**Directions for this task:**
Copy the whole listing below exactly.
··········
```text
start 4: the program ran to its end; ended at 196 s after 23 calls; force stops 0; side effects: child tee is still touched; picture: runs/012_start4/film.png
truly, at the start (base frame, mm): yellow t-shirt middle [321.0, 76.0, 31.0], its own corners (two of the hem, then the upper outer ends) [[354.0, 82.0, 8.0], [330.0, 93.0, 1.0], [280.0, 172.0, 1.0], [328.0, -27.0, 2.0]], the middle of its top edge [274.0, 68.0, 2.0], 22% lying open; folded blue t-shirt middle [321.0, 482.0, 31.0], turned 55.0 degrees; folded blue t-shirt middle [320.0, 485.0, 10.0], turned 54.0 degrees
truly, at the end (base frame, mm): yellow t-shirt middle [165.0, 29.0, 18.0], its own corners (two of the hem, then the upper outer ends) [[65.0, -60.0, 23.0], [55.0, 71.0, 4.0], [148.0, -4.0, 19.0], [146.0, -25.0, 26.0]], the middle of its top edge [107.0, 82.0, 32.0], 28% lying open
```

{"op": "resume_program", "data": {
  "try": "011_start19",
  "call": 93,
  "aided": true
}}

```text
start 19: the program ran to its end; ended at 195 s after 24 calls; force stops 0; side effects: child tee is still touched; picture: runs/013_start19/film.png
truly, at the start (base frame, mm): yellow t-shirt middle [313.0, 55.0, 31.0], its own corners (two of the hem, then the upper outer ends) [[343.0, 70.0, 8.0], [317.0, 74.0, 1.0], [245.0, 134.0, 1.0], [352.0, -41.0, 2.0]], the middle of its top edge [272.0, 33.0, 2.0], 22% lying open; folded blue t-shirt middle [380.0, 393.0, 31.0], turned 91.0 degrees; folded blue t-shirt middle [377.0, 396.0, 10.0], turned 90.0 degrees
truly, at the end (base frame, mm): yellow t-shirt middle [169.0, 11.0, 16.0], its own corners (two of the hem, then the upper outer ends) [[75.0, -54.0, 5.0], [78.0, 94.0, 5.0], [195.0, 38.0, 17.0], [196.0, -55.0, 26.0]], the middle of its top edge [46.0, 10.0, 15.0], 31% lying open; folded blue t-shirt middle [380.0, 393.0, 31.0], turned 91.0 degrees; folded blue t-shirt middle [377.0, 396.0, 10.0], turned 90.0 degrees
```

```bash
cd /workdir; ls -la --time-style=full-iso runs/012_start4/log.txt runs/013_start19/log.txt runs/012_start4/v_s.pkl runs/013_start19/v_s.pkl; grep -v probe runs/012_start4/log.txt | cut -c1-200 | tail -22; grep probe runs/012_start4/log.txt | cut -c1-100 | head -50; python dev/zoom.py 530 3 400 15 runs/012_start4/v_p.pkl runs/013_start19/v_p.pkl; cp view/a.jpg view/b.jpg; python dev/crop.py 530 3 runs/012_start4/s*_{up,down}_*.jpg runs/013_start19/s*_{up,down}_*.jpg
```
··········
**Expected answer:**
```text
start 4: the program ran to its end; ended at 196 s after 23 calls; force stops 0; side effects: child tee is still touched; picture: runs/012_start4/film.png
truly, at the start (base frame, mm): yellow t-shirt middle [321.0, 76.0, 31.0], its own corners (two of the hem, then the upper outer ends) [[354.0, 82.0, 8.0], [330.0, 93.0, 1.0], [280.0, 172.0, 1.0], [328.0, -27.0, 2.0]], the middle of its top edge [274.0, 68.0, 2.0], 22% lying open; folded blue t-shirt middle [321.0, 482.0, 31.0], turned 55.0 degrees; folded blue t-shirt middle [320.0, 485.0, 10.0], turned 54.0 degrees
truly, at the end (base frame, mm): yellow t-shirt middle [165.0, 29.0, 18.0], its own corners (two of the hem, then the upper outer ends) [[65.0, -60.0, 23.0], [55.0, 71.0, 4.0], [148.0, -4.0, 19.0], [146.0, -25.0, 26.0]], the middle of its top edge [107.0, 82.0, 32.0], 28% lying open
```

{"op": "resume_program", "data": {
  "try": "011_start19",
  "call": 93,
  "aided": true
}}

```text
start 19: the program ran to its end; ended at 195 s after 24 calls; force stops 0; side effects: child tee is still touched; picture: runs/013_start19/film.png
truly, at the start (base frame, mm): yellow t-shirt middle [313.0, 55.0, 31.0], its own corners (two of the hem, then the upper outer ends) [[343.0, 70.0, 8.0], [317.0, 74.0, 1.0], [245.0, 134.0, 1.0], [352.0, -41.0, 2.0]], the middle of its top edge [272.0, 33.0, 2.0], 22% lying open; folded blue t-shirt middle [380.0, 393.0, 31.0], turned 91.0 degrees; folded blue t-shirt middle [377.0, 396.0, 10.0], turned 90.0 degrees
truly, at the end (base frame, mm): yellow t-shirt middle [169.0, 11.0, 16.0], its own corners (two of the hem, then the upper outer ends) [[75.0, -54.0, 5.0], [78.0, 94.0, 5.0], [195.0, 38.0, 17.0], [196.0, -55.0, 26.0]], the middle of its top edge [46.0, 10.0, 15.0], 31% lying open; folded blue t-shirt middle [380.0, 393.0, 31.0], turned 91.0 degrees; folded blue t-shirt middle [377.0, 396.0, 10.0], turned 90.0 degrees
```

```bash
cd /workdir; ls -la --time-style=full-iso runs/012_start4/log.txt runs/013_start19/log.txt runs/012_start4/v_s.pkl runs/013_start19/v_s.pkl; grep -v probe runs/012_start4/log.txt | cut -c1-200 | tail -22; grep probe runs/012_start4/log.txt | cut -c1-100 | head -50; python dev/zoom.py 530 3 400 15 runs/012_start4/v_p.pkl runs/013_start19/v_p.pkl; cp view/a.jpg view/b.jpg; python dev/crop.py 530 3 runs/012_start4/s*_{up,down}_*.jpg runs/013_start19/s*_{up,down}_*.jpg
```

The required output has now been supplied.